Pour moi, cette histoire est à mettre en relation avec ce qui se passe ces derniers mois en France. Avant les gilets jaunes, les dernières manifestations qui ont pu bousculer les autorités étaient celles contre la loi El Khomri : quasiment aucun incident, quasiment aucun ! Depuis novembre 2018, le mouvement des gilets jaunes est en marche, avec une réponse de l’État extrêmement violente. Une violence inouïe qui fait s’interroger les juristes que nous sommes, les protecteurs des droits de la défense, les protecteurs de l’État de droit, finalement, sur la légitimité et la façon dont le gouvernement maintient l’ordre. C’est à mettre en parallèle avec ce qui s’est passé à Marseille… Zineb Redouane a été tuée à Marseille, et nous avons ici de nombreux cas de violences policières extrêmes. Il y a l’affaire de Maria, dont vous avez sans doute entendu parler. Zineb Redouane se fait tirer dessus le 1er décembre. Une semaine plus tard, le 8 décembre, en marge des manifestations et d’un nouvel acte des gilets jaunes, une jeune fille de 19 ans se fait fracasser le crâne par des policiers, son cerveau est touché… Par des policiers ! Quelques jours plus tard, un jeune de 14 ans se prend une balle de LBD dans la tête, derrière. Il tombe, perd connaissance, avec un traumatisme crânien. Plus récemment, il y a ce qui vient de se passer à Nantes, avec ces jeunes tombés à l’eau, dont un est porté disparu, avec une très forte inquiétude sur le fait de le retrouver vivant…
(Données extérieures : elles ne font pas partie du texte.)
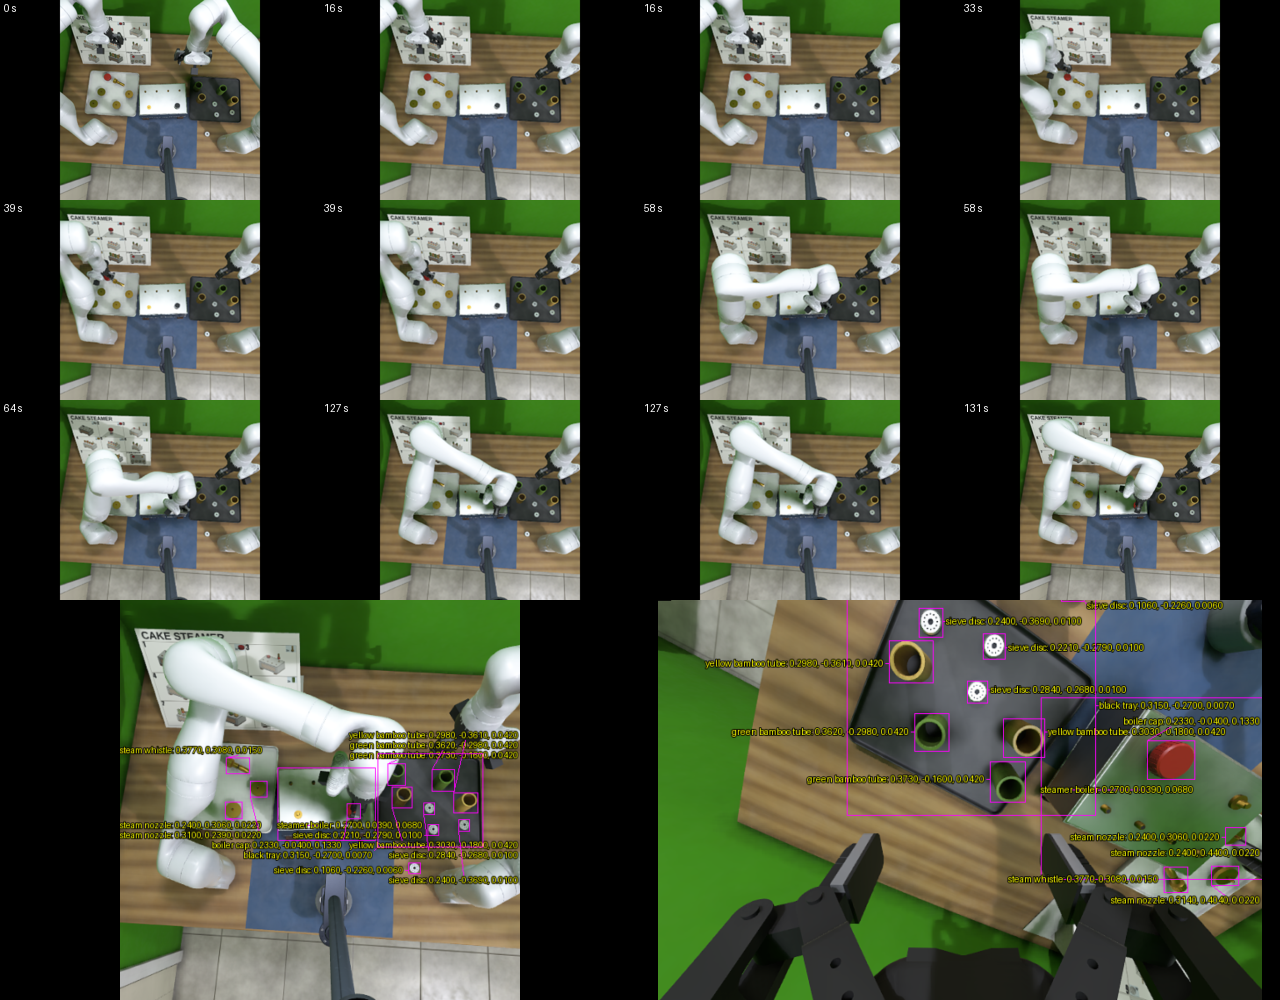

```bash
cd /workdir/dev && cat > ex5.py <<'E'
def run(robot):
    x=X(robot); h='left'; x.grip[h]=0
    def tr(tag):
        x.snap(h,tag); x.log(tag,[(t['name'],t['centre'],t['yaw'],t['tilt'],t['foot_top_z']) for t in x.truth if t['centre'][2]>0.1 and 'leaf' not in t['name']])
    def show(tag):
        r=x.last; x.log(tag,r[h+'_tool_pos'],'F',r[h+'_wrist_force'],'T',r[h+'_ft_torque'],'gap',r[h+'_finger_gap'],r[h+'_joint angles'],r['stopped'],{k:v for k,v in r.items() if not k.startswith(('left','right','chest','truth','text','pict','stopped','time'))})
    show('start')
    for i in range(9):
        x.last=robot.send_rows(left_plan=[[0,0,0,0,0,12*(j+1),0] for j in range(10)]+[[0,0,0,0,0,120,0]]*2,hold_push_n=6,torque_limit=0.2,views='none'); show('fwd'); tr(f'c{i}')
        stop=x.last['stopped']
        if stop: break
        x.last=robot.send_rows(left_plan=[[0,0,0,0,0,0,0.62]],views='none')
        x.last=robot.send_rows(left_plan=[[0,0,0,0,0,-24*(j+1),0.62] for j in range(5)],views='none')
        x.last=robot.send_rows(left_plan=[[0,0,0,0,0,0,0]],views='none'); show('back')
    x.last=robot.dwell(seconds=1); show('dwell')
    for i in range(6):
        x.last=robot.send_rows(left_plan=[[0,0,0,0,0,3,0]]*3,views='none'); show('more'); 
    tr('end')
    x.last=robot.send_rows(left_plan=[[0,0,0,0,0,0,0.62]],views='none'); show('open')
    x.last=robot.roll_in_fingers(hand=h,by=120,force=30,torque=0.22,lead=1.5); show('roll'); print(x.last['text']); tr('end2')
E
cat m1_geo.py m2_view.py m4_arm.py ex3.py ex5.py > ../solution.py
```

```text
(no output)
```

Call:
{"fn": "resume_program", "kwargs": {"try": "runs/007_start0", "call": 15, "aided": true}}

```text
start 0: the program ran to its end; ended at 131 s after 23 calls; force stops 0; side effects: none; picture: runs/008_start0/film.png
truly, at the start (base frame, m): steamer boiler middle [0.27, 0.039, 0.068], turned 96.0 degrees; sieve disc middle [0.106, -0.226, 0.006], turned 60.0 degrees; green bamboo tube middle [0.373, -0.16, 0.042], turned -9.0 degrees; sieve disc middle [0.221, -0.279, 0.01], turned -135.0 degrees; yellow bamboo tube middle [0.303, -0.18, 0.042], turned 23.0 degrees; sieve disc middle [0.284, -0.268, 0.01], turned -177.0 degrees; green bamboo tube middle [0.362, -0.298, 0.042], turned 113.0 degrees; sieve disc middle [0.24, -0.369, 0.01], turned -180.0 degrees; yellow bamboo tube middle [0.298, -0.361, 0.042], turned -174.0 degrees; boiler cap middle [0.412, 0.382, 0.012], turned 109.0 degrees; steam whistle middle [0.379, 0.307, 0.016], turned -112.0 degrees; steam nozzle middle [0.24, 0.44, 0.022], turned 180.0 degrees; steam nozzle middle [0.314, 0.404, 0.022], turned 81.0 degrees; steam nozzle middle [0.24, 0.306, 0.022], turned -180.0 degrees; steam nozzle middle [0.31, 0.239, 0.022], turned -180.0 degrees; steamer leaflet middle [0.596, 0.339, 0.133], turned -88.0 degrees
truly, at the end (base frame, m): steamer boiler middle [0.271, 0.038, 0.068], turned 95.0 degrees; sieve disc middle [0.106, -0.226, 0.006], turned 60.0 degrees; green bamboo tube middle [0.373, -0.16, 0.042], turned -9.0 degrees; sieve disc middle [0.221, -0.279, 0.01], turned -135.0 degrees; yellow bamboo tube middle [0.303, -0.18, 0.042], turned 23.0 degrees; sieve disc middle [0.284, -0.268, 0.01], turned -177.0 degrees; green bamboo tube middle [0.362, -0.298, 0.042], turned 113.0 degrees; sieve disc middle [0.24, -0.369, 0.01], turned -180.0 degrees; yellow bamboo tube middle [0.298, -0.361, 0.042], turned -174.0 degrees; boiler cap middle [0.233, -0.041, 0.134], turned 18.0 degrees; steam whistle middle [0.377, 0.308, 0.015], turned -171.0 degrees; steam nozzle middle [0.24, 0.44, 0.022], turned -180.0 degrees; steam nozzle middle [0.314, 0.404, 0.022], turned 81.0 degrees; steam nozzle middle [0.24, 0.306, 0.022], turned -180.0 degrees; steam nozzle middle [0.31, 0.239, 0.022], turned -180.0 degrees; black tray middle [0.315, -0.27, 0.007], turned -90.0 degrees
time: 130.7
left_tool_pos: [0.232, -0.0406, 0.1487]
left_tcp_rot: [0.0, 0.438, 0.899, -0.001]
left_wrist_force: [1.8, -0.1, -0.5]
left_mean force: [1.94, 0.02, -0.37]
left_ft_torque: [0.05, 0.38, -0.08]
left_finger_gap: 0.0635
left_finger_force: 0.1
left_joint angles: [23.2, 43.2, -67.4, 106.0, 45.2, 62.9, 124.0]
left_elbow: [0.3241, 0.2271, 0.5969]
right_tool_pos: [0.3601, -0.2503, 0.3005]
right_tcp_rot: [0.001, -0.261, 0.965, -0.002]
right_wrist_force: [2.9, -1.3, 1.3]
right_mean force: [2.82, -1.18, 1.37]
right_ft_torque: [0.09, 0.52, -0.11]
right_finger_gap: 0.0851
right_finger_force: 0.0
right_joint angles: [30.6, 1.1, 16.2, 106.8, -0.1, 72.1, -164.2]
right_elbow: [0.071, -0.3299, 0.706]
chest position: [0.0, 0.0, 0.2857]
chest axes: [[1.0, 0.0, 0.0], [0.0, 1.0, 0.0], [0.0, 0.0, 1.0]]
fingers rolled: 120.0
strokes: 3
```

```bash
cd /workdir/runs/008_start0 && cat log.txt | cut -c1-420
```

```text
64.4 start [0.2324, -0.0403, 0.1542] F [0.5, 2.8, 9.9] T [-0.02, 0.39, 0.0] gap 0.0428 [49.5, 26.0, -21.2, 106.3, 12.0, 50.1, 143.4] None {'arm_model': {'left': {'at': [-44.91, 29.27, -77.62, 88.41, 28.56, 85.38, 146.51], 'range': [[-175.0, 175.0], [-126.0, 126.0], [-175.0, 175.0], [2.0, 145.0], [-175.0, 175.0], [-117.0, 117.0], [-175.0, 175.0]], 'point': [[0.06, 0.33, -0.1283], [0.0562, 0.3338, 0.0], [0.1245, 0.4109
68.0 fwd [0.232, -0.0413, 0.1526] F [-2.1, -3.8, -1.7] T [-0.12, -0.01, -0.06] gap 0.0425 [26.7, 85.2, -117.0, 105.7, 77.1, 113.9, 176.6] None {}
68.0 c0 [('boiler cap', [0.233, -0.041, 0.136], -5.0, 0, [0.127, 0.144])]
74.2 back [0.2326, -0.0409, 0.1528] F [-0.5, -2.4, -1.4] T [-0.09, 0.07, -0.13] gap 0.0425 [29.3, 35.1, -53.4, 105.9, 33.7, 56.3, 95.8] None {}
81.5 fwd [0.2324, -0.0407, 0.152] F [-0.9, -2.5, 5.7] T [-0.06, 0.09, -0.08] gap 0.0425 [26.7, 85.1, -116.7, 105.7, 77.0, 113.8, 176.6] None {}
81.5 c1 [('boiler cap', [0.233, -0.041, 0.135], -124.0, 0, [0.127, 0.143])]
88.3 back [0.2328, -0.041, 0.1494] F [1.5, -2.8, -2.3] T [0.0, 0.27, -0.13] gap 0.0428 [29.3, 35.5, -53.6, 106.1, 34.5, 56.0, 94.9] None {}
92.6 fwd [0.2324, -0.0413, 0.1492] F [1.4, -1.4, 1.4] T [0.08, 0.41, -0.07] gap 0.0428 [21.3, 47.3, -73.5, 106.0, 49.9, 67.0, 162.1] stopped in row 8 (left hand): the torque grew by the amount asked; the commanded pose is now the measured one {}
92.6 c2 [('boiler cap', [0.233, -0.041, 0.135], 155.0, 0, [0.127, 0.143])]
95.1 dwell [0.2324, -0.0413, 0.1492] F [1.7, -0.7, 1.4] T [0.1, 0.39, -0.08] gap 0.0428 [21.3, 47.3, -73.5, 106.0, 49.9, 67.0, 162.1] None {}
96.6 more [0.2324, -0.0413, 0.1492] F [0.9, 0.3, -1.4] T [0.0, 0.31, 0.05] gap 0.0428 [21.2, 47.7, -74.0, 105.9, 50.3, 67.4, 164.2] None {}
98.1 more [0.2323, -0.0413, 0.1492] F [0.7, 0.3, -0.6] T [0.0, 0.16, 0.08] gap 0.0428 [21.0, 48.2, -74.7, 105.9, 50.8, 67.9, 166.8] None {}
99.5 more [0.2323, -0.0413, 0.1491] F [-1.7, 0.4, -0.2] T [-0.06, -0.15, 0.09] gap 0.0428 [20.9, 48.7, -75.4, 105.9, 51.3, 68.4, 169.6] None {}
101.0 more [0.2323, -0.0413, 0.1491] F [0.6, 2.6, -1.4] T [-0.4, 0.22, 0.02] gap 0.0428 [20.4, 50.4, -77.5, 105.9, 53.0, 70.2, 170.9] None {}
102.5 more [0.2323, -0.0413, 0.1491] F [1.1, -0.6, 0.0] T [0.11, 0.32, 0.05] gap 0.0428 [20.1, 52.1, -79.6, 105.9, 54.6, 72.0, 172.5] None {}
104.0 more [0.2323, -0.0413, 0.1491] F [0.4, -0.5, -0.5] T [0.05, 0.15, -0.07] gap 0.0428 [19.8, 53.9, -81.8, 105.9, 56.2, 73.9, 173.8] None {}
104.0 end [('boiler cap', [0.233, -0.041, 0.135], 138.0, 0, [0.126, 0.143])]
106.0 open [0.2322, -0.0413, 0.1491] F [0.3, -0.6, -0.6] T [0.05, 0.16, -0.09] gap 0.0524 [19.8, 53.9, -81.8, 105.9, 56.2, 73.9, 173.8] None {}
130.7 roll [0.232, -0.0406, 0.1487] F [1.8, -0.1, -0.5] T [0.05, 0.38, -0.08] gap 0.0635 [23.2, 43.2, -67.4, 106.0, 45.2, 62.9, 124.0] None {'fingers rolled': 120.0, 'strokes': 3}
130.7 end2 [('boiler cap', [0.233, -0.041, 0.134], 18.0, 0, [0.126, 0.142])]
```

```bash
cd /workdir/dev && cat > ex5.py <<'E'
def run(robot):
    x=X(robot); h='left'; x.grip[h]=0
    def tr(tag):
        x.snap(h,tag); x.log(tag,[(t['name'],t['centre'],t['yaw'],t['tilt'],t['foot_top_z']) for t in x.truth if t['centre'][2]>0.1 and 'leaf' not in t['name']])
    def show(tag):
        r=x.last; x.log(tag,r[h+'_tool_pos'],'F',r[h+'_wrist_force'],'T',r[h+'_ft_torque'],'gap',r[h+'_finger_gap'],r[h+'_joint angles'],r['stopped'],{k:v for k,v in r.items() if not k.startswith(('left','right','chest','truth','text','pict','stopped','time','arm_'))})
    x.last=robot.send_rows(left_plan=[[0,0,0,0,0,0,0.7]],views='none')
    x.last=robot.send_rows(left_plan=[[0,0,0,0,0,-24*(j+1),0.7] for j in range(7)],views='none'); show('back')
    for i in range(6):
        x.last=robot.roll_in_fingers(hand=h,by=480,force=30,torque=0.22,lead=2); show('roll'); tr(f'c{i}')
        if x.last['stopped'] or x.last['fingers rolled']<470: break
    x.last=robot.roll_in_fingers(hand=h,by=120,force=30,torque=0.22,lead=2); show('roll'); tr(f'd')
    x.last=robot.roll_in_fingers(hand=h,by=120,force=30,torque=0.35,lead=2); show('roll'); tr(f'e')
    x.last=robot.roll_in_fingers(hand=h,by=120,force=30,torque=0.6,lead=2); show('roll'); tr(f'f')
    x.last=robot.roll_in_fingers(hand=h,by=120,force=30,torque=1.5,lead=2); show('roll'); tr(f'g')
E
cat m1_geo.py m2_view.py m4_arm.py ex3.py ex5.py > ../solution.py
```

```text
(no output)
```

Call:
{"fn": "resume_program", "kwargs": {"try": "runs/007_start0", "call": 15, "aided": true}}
L’affaire de Nice, aussi !
L’affaire de Nice effectivement, où cette vieille dame, Madame Legay, est violentée… Ces violences sont illégitimes, il n’y a pas de doute là-dessus, mais avec une intensité qui interroge… Vous me posez la question « pourquoi »… Pourquoi Zineb Redouane est-elle morte ? Pour rien. Zineb Redouane est morte pour rien. A Nice, Madame Legay s’est faite fracassée pour rien. A Marseille, la jeune Maria s’est fait ouvrir le cerveau pour rien. Le jeune Chérif s’est fait frapper par une balle de LBD pour rien aussi, pour rien ! Il existe d’autres moyens pour maintenir un État de droit. Quand les policiers agissent de la façon dont ils le font, n’est-ce pas justement la négation de l’État de droit ? Et plus loin, est-ce que ça ne porte pas un coup à la démocratie ? Je m’interroge, quand on met toutes ces affaires en parallèle, quand on voit les interventions du gouvernement, du ministre de l’Intérieur qui, avant même qu’une enquête ne soit menée, tire des conclusions hâtives…
Et pèse dessus !
Et pèse certainement dessus… Ça, moi je n’en ai pas la preuve. Oui, il est indéniable que des propos de la sorte pèsent. Nous sommes très inquiets, c’est la raison pour laquelle nous prenons très au sérieux ce type d’affaire. Nous sommes extrêmement vigilants sur la façon dont l’information judiciaire est menée dans notre dossier, et sur les conclusions que peuvent tirer les uns ou les autres. Je ne veux pas jouer le même jeu que le ministère de l’Intérieur, celui que joue le procureur de la République. Je ne veux pas tirer de conclusions hâtives. J’ai besoin d’avoir des pièces. On est finalement dans quelque chose de très scientifique. Là, le droit devient de la science : y-a-t-il eu, oui ou non, plusieurs tirs sur Zineb Redouane ? Étaient-ils oui ou non volontaires ? Y-a-t-il eu une intention homicide ? Son appartement a-t-il été nettoyé ? Nous avons besoin de fonctionner comme cela : d’abord pour respecter un État de droit, ensuite pour aboutir à la manifestation de la vérité, ce que cherchent nos familles.